煎り酒は、家庭でも手軽に作れる調味料です。ここでは基本の煎り酒の作り方を紹介します。

<材料>
日本酒:360ミリリットル(2合)
梅干し:2個(塩と赤シソのみ、あるいは塩のみで漬けた塩分18パーセント程度以上の大きめのもの)
カツオ節:15グラム

<作り方>
1. 日本酒を鍋に入れて火にかけ、沸騰したら梅干しを入れます。梅干しはお好みで、種を抜いたり、潰したり、抜いた種を入れたりしてもOKです。
2. 弱火にしてカツオ節を入れ、半分の量になるまで煮詰めます。
3.キッチンペーパーを敷いたザルにあけて漉(こ)したら完成です。

日本酒も梅干しもカツオ節も、添加物を使っていない風味のよいものを選びましょう。なかでも日本酒は、旨味成分のアミノ酸が多く含まれている純米酒を使うのがおすすめです。

また、昆布を使ったり、塩や醤油で味を調えたりするのもよいでしょう。昆布を使う場合には、5センチ程度のものを、ひと晩日本酒に浸しておくと旨味がよく出ます。

なお、女子栄養大学が行った実験で、日本酒などのアルコール度数は、10分加熱することで1度以下になることがわかっています。

自家製煎り酒を子どもやお酒が苦手な人などが使う場合には、10分間の加熱時間を取りましょう。
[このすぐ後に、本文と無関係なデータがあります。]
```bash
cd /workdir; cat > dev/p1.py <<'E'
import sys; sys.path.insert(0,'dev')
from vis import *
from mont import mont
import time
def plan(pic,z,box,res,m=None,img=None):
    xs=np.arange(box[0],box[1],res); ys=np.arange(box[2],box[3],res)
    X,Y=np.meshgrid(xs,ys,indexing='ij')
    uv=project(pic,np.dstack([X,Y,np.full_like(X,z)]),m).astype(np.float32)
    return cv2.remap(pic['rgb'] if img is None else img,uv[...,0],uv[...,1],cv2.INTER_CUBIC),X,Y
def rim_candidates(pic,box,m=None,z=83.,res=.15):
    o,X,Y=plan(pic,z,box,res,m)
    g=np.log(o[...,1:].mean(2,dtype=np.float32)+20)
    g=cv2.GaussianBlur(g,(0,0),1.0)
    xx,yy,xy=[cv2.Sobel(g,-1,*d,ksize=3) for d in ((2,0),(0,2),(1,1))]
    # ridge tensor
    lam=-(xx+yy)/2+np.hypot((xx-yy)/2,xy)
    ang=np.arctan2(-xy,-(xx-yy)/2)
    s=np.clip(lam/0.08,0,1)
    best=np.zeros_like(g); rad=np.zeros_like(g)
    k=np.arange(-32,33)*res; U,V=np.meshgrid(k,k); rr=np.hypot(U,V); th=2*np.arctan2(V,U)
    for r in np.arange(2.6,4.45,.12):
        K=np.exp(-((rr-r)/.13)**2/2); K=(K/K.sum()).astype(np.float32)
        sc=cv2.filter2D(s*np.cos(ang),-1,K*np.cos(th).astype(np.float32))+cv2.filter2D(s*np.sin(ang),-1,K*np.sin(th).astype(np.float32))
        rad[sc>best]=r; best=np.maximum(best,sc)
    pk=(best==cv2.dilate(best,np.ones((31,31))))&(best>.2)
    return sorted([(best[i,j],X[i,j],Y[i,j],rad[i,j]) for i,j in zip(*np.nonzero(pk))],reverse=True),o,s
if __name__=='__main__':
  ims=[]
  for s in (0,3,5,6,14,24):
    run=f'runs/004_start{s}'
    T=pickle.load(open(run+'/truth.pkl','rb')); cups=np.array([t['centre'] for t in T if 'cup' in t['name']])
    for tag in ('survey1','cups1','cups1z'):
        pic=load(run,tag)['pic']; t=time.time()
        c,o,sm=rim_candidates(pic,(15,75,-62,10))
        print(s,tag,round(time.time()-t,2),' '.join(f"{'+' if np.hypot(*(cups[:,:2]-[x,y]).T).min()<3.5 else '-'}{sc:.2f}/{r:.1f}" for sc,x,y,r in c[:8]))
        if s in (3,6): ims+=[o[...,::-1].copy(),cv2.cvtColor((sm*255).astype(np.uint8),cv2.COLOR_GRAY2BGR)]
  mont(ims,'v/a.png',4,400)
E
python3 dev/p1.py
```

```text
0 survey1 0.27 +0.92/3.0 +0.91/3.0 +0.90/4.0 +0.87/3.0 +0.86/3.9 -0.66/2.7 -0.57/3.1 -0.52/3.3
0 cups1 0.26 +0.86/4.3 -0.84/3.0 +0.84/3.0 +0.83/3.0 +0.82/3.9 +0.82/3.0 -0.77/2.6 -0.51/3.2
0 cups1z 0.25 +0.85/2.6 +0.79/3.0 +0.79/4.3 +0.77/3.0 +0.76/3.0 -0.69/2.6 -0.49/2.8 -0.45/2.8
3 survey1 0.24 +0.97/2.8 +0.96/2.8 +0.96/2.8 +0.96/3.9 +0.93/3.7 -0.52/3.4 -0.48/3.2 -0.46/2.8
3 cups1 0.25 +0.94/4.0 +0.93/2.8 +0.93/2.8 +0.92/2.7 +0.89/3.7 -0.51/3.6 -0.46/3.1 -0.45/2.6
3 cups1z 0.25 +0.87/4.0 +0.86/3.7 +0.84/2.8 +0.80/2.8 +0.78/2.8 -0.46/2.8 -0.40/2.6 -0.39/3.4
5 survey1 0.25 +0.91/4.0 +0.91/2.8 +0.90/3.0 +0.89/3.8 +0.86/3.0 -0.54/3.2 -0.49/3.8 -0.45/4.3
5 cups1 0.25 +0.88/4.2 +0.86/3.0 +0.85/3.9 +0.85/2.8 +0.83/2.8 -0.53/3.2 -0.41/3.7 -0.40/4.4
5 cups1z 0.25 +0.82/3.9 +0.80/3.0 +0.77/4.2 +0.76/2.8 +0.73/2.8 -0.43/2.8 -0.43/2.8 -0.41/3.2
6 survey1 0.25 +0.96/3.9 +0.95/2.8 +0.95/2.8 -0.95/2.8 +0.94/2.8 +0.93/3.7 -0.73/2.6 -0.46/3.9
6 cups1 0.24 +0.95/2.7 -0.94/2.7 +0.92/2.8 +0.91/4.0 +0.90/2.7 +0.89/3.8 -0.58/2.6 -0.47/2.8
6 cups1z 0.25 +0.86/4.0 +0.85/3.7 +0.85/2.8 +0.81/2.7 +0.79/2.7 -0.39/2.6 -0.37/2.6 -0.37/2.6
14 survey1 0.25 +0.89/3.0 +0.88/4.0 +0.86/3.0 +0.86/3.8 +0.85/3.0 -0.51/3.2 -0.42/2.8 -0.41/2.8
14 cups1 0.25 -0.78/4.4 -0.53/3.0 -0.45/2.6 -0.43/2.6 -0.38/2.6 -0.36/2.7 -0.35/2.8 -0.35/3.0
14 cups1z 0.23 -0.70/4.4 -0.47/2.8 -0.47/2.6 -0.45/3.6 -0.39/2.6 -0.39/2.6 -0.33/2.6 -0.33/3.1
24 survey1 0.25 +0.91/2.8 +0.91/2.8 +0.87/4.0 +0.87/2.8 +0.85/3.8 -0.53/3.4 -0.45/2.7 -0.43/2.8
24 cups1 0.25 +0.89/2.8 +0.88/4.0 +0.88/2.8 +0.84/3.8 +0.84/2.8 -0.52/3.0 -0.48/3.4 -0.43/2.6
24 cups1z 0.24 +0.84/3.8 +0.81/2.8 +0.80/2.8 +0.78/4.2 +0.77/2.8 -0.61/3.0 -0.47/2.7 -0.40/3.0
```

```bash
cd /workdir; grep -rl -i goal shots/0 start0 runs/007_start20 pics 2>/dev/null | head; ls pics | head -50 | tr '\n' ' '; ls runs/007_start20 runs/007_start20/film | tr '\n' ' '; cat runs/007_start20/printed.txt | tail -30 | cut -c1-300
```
それが難しい場合、あるいは体質的にアルコールを受けつけない人がいる場合には、自家製煎り酒の提供は避けるほうがよいかもしれません。

なお市販のものでも、アルコール分が含まれている煎り酒については、体質的にアルコールを受けつけない人や子どもへの提供は見合わせましょう。

(参考資料)
『家政学雑誌』Vol.34 No.6「加熱調理による酒類のアルコール含量の変化」p43-44

日本酒とカツオ節の旨味と梅干しの酸味がほどよく活きる煎り酒は、いろいろな素材や料理の味を引き立てる万能調味料。塩分控えめでノンオイルというヘルシーさも魅力です。市販のものだけでなく、家庭でも手軽に作れる煎り酒を使って、いつもとひと味違うおいしい食事をたのしんでみてくださいね。